Mad*Pow, a New Hampshire design agency, is sponsoring SustainableUX, a free online conference that brings together web designers who want to explore ways to make a positive impact—on climate change, social equality, and inclusion. Championing a less flashy aesthetic is one strategy. Harnessing the power of words rather than banking on the eye-catching appeal of images is another. Developing realistic strategies to reduce the energy consumption of websites is fast becoming one of the most urgent challenges for designers today.
WHISTLEBLOWING
Case Study: Secure Drop
Related Topics: Civil Disobedience, Freedom of the Press, Open Source
Psychologists have long claimed that pointing a finger at things is acting out what makes us uniquely human. Our nearest primate relatives, the great apes, don’t feel the need to point at things, but we do. We point when we want others to see what we see. As babies, we point before we speak—language comes next. As adults, we point to call attention to things good or bad. We can’t help it: finger pointing is an irrepressible urge to show and share.
Reporting wrongdoing (a substitute for finger pointing) has always been problematic: we feel compelled to do it, yet we never know if it’s right or wrong. Since time immemorial, whistleblowers, informers, and leakers have been in turn praised and blamed, extolled for their moral courage or vilified as traitors. For every law that protects them, there is a law that condemns them. At its best, exposing the misdeeds of others gives voice to the disenfranchised. At its worst, it ruins the lives of innocent bystanders.

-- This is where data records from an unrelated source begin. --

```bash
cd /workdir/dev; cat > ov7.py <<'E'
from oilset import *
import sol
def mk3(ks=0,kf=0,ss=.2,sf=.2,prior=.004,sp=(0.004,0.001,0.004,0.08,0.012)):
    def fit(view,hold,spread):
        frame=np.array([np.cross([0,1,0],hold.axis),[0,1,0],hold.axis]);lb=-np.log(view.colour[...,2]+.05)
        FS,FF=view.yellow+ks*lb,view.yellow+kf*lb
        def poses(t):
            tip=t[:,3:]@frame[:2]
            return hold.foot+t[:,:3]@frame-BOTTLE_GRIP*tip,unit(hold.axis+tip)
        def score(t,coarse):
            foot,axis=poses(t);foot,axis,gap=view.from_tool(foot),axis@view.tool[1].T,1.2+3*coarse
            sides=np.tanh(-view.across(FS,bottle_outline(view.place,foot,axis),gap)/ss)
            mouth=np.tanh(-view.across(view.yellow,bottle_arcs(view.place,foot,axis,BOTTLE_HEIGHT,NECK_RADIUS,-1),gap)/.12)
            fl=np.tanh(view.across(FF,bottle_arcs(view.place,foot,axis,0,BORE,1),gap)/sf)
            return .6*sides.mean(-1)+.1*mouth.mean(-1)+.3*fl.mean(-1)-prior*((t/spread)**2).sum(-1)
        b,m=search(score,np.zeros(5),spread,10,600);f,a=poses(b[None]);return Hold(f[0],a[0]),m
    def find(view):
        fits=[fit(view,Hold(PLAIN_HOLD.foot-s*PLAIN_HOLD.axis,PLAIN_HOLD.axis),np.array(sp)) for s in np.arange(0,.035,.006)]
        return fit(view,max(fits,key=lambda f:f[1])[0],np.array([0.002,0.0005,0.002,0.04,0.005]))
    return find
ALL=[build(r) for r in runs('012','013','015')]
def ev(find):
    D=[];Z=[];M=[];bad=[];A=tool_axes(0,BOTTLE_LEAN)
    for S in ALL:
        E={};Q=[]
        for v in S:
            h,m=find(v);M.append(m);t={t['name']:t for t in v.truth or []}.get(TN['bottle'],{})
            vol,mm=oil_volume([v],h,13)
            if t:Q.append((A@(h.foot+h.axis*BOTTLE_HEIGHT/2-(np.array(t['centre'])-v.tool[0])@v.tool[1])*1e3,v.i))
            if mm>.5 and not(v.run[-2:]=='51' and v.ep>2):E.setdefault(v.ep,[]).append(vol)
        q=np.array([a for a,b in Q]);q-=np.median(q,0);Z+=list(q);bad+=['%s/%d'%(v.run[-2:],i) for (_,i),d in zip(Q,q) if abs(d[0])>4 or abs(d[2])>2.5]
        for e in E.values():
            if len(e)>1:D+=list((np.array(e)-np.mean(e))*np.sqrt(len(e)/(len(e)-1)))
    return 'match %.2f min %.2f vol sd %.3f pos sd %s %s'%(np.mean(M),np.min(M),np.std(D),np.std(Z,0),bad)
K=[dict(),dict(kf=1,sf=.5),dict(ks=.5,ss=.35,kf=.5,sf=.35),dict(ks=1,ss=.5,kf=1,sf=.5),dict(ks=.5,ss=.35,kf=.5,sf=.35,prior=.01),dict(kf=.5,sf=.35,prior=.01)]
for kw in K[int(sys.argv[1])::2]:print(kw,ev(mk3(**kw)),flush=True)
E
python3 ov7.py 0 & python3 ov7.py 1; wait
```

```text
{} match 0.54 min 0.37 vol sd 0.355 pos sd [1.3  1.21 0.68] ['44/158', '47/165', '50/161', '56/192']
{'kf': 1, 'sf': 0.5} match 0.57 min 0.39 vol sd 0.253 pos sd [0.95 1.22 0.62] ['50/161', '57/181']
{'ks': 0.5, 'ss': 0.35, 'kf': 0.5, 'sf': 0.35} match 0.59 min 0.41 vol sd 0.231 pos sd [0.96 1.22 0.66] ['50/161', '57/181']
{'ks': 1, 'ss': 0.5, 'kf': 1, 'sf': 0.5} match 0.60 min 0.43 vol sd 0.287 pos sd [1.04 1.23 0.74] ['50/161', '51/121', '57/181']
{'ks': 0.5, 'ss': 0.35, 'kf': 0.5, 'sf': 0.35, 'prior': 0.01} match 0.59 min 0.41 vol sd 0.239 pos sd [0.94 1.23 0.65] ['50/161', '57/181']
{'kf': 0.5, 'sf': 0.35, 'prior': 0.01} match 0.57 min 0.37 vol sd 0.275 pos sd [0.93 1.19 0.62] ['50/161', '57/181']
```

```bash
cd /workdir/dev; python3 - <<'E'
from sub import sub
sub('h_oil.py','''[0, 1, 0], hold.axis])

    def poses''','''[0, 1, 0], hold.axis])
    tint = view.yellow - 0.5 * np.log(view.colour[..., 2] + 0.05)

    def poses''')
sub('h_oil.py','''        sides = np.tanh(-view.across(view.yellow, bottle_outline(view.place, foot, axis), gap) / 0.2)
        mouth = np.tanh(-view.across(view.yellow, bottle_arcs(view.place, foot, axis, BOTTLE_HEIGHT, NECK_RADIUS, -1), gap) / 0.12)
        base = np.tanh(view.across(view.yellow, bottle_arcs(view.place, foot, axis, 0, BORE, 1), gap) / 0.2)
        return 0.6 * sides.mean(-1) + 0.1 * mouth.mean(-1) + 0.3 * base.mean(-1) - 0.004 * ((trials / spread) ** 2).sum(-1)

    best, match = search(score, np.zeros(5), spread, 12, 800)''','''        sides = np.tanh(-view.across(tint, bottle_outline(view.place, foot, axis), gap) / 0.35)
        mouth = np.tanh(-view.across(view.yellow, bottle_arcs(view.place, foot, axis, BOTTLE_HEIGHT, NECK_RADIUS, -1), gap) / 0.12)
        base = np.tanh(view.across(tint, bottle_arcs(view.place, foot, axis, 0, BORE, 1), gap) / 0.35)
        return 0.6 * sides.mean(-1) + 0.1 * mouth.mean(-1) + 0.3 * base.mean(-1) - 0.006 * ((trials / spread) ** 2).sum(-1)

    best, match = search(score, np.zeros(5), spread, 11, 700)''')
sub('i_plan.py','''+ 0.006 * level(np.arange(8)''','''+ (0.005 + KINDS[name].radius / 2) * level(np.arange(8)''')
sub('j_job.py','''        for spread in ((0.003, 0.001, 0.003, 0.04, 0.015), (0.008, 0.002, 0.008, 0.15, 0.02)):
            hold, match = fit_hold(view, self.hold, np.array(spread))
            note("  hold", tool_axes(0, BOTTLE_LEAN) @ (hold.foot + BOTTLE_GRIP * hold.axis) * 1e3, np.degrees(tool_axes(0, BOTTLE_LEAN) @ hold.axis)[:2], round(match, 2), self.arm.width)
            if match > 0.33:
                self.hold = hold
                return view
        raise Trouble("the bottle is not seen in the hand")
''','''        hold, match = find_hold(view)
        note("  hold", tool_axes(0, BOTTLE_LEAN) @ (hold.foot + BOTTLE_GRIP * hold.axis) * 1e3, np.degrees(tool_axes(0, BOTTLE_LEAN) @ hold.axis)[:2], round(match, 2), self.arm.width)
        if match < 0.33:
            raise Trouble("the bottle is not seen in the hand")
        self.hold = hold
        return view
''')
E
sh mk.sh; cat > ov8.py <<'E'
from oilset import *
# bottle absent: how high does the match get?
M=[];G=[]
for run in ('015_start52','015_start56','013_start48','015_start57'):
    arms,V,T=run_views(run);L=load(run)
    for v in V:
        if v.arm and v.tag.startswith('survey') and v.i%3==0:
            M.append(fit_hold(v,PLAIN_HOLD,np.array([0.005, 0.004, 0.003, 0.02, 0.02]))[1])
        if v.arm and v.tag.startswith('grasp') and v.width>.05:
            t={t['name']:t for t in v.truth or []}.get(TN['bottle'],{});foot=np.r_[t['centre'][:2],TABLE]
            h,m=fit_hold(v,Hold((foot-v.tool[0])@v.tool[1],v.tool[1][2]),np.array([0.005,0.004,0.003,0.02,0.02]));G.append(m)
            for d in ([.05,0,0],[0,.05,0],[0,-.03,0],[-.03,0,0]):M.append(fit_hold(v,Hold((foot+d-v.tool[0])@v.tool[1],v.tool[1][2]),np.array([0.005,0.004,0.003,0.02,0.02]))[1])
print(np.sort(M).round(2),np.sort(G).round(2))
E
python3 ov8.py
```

For amateur whistleblowers, there is SecureDrop, an open source software platform created to facilitate anonymous communication between journalists and their sources—people who have sensitive information to share with the public. These email “dumps” are legal, as long as the documents leaked are not classified. The most prestigious and reputable news organizations, from the Associated Press to the Washington Post, use SecureDrop on a regular basis. More controversial are WikiLeaks revelations, obtained thanks to government whistleblowers and published on the organization’s website. Recently, finger pointers have been busy pointing fingers at their keyboards.